A Bullish Rejection—But Bulls Should Stay Cautious

Just when it looked like the bears might take control, the FTSE 100 daily rolling futures made a late-session comeback. During the final two hours of the UK trading session, buyers stepped in and pushed prices back up. The bullish momentum continued during the latter half of the US trading session, allowing the futures to close back within the mini-range and forming a bullish hammer candle in the process.

This bullish hammer is significant for a few reasons. Firstly, it represents a clear rejection of lower prices, suggesting that the market is not ready to break down just yet. Secondly, the location of the candle adds weight to the signal. Not only does it reinforce the integrity of the mini-range, but it also marks yet another bounce from the VWAP anchored to the December lows—a level that has been a key support point throughout the recent consolidation.
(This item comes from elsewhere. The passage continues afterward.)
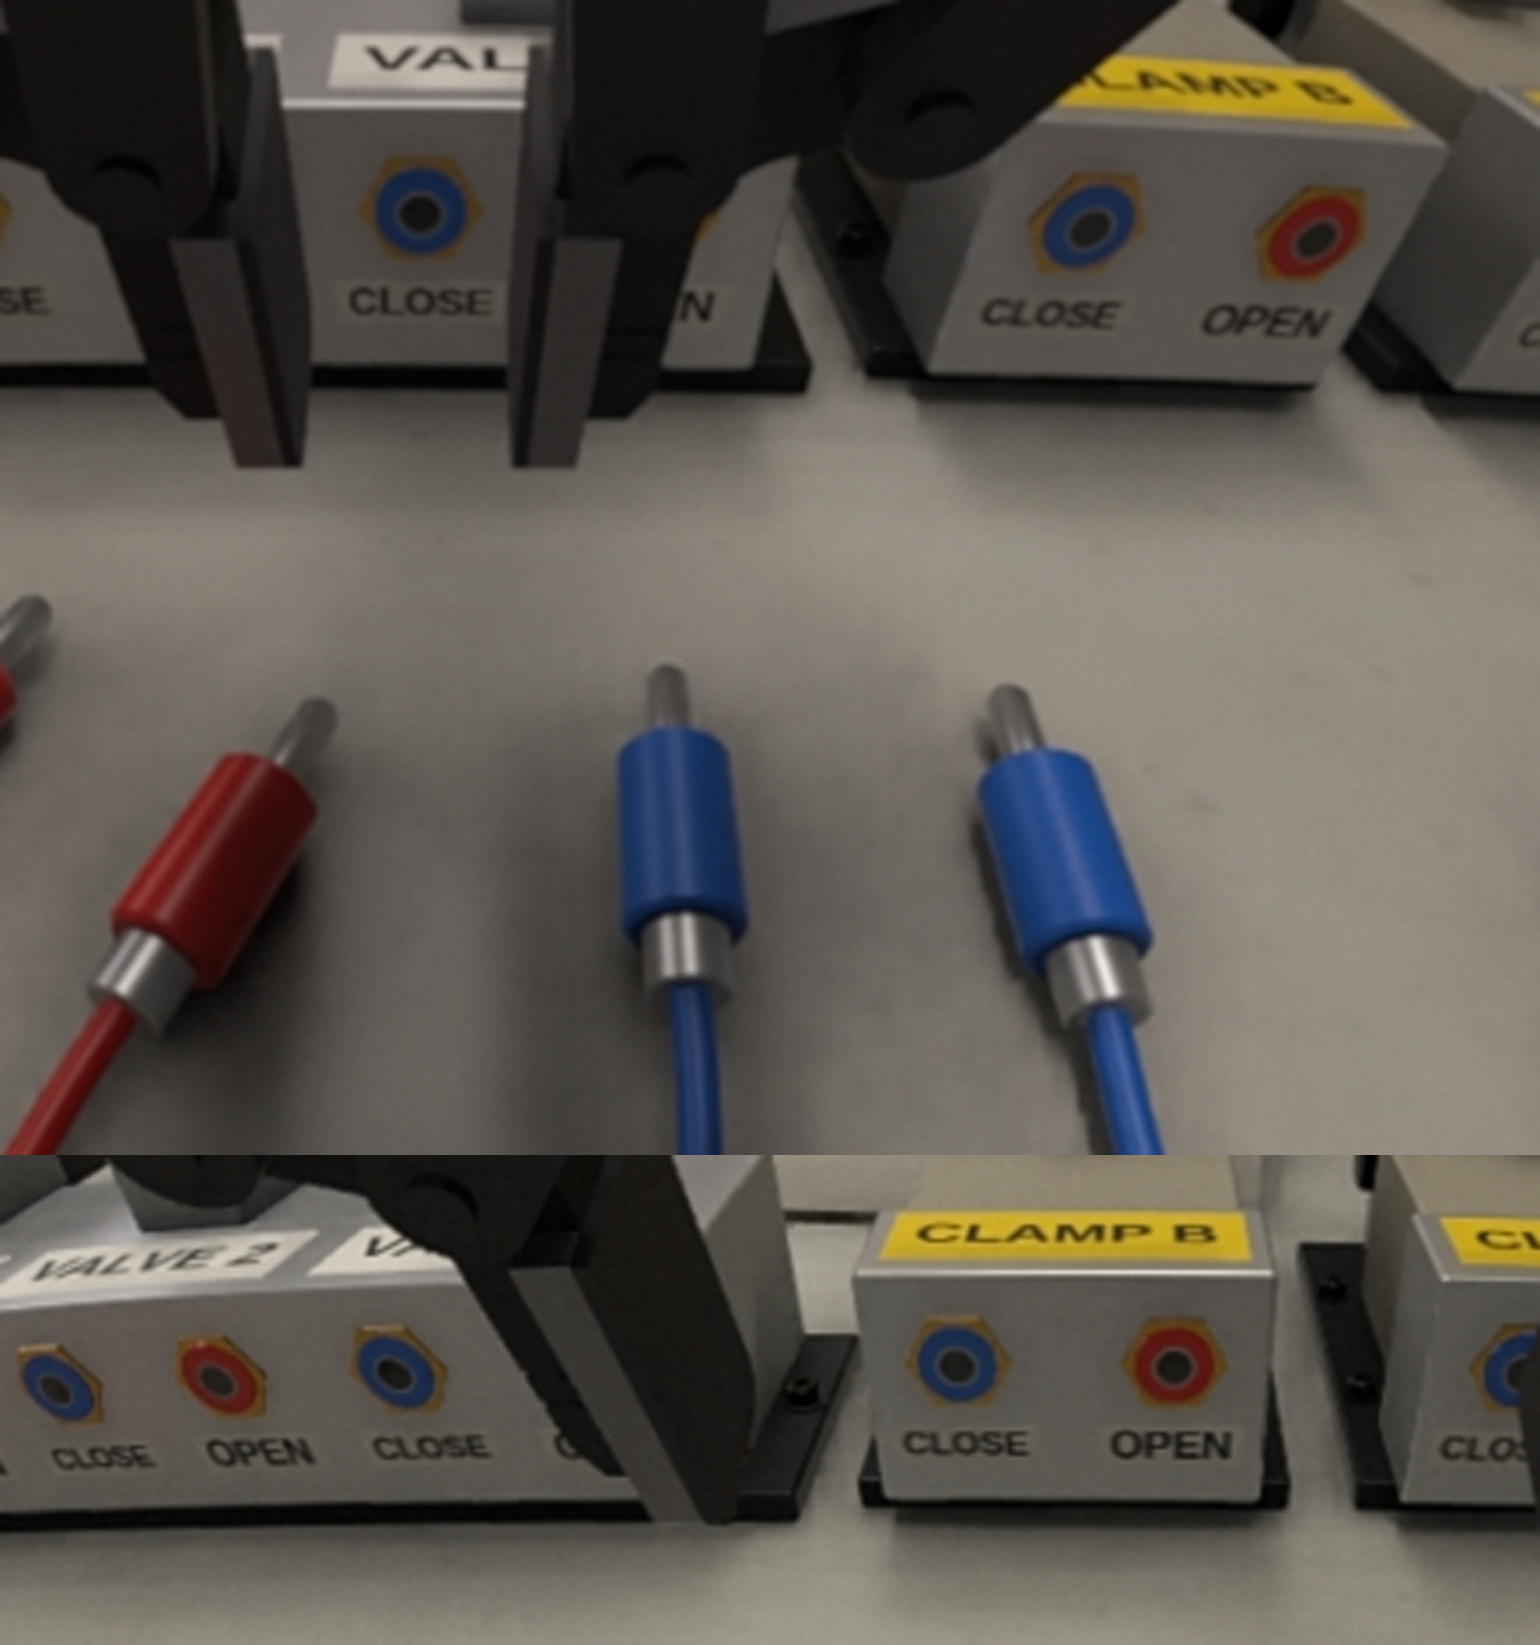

However, it’s essential to keep a level head here. One notable point of caution is that the hammer pattern only formed on the FTSE rolling futures, not on the underlying cash market, which closed at 4:30 UK time. This discrepancy raises a question about how much weight to give the signal.

Additionally, the nature of the consolidation itself hints at a potential problem for the bulls. Tests of the bottom of the mini-range have been far more frequent than attempts at the top, hinting at underlying weakness. While the bullish hammer is an encouraging sign, the pattern of repeated downside tests suggests that sellers remain active.

The FTSE 100’s ability to maintain its ground in the face of potential US tariffs will be the key to watch this week. If the hammer candle holds and the bulls can push prices higher, it could signal a more sustained move back towards the range highs. However, if the downside pressure resumes, it may well prove to be a false dawn.